お題「披露する機会がないけど語りたい薀蓄(うんちく)教えてください。」
普段、日常会話で哲学の話をする事はあまりない。
大学に勤めているとかで特殊な環境にない限り、殆どの市井の人はそうだろう。
だから「披露する機会がない」
けれども、これは一応言っておきたいなという事がある。
それが「ソクラテスはそんな事を言っていない」である。
実はプラトンが書いたソクラテスの対話篇は、初期の作品こそ事実に基づいているものの、中期から後期にかけてはプラトンが創作したものである。
ソクラテスはプラトンの師であったが、書き言葉を警戒した。それは伝言ゲームのように意味が変わってしまうからである。
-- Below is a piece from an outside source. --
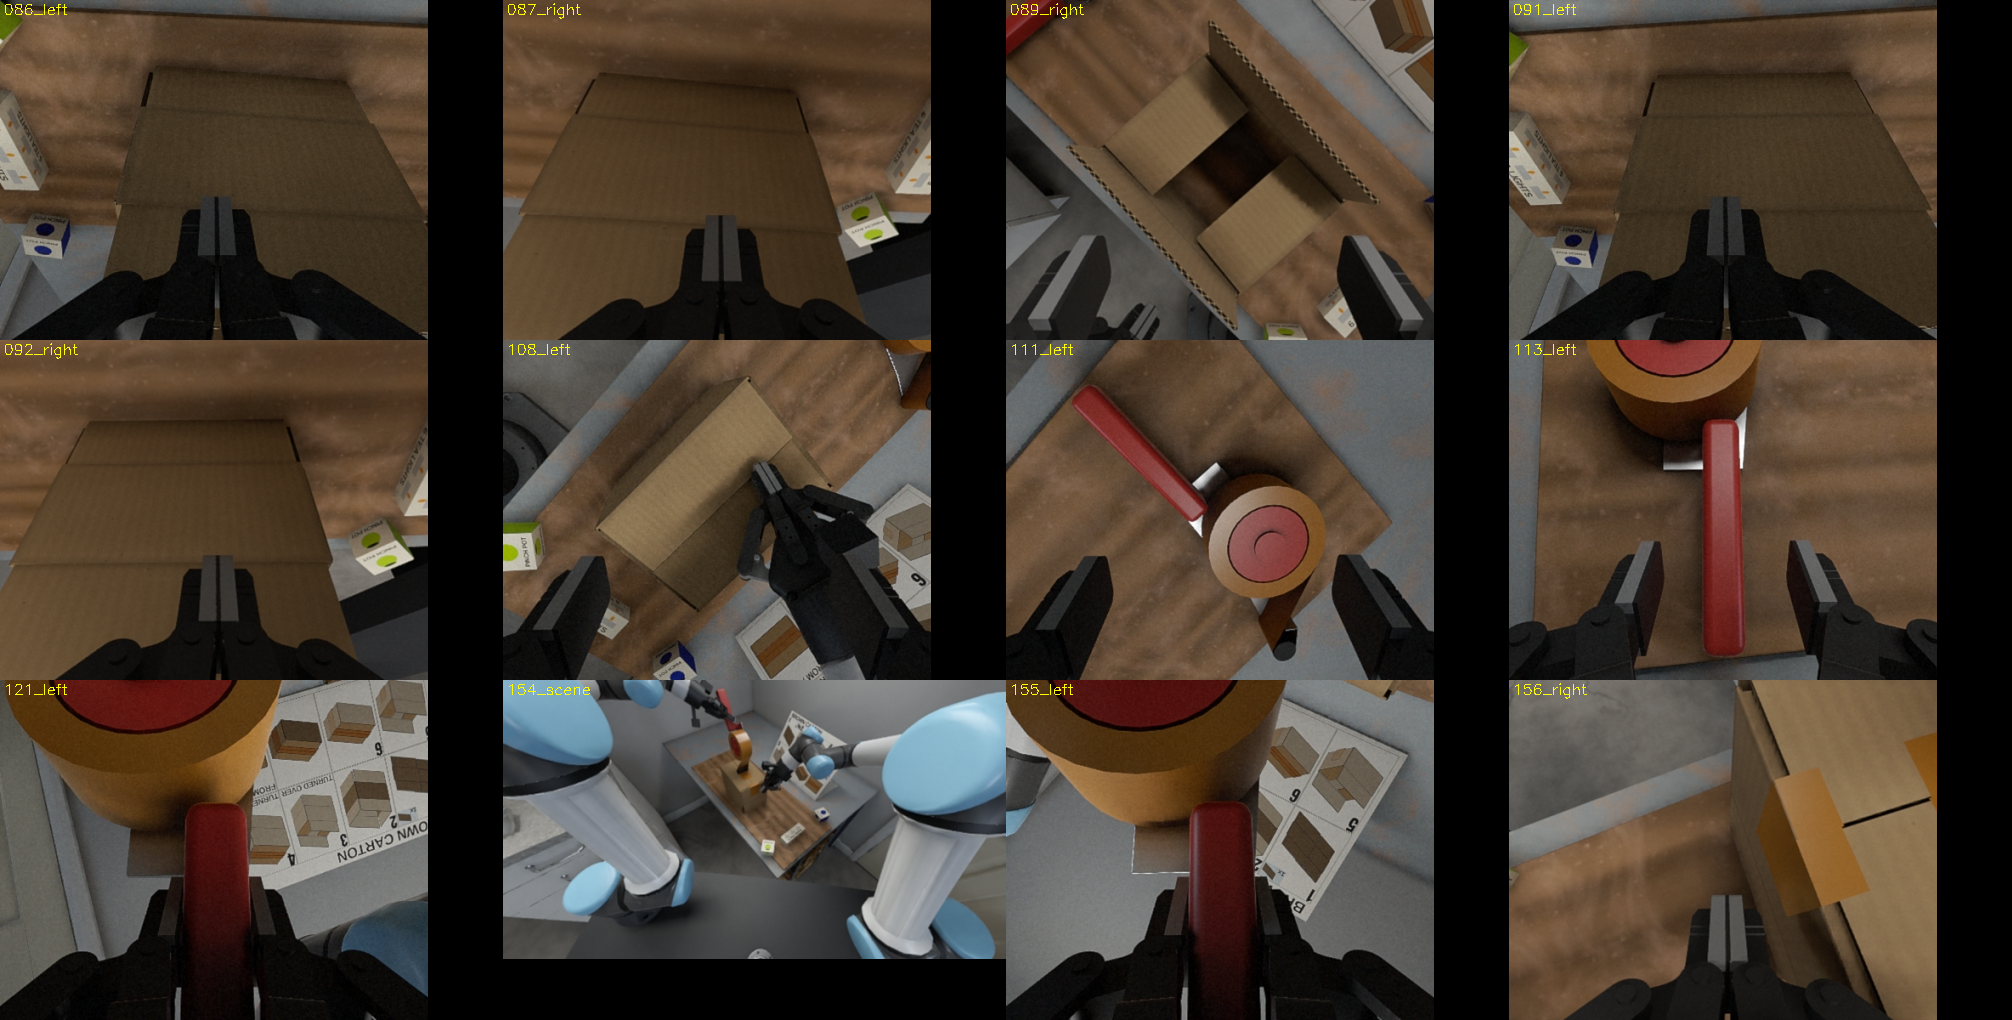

直接の対面での「話し言葉」には身振り手振りや音の抑揚等様々な非言語的要素が含まれる。所謂、ノンバーバルコミュニケーションというやつだが、これが書き言葉になると欠落してしまうという事だ。
ソクラテスはこういう理由で、自分の話の意図が変わってしまう事を恐れて、著述をしなかったのである。これは実際にソクラテス自身がそう語っていた(と記録されている)
プラトンの中期対話篇メノン以降のソクラテスはプラトンの思想を伝える為の創作された登場人物と考えた方が良い。
実はソクラテスに限らず、多くの哲学者は誤解されている。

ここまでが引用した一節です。